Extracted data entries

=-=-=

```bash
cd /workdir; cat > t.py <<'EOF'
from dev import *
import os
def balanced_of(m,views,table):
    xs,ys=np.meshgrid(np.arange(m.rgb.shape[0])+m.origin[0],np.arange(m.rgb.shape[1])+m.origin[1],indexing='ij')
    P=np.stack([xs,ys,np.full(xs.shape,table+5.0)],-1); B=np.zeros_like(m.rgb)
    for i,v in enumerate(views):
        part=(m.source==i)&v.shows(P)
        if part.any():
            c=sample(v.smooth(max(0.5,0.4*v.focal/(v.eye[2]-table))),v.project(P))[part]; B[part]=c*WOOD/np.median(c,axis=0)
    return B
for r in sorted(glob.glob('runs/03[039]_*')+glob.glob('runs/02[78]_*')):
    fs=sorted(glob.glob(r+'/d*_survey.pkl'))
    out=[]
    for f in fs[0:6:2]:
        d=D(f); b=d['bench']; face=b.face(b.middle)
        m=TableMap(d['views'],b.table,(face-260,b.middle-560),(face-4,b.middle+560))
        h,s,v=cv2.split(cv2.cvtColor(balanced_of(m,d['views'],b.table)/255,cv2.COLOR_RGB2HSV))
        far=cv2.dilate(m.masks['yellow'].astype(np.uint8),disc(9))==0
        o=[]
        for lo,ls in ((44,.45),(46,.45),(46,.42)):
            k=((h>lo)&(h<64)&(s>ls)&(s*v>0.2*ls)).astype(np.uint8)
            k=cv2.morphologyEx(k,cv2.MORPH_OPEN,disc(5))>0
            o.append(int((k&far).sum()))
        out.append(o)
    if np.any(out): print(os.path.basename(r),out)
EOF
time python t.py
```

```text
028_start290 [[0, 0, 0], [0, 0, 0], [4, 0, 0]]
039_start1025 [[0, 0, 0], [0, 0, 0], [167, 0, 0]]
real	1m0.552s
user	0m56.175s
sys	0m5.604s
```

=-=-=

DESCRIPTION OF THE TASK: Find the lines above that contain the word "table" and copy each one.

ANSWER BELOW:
def balanced_of(m,views,table):
    P=np.stack([xs,ys,np.full(xs.shape,table+5.0)],-1); B=np.zeros_like(m.rgb)
            c=sample(v.smooth(max(0.5,0.4*v.focal/(v.eye[2]-table))),v.project(P))[part]; B[part]=c*WOOD/np.median(c,axis=0)
        m=TableMap(d['views'],b.table,(face-260,b.middle-560),(face-4,b.middle+560))
        h,s,v=cv2.split(cv2.cvtColor(balanced_of(m,d['views'],b.table)/255,cv2.COLOR_RGB2HSV))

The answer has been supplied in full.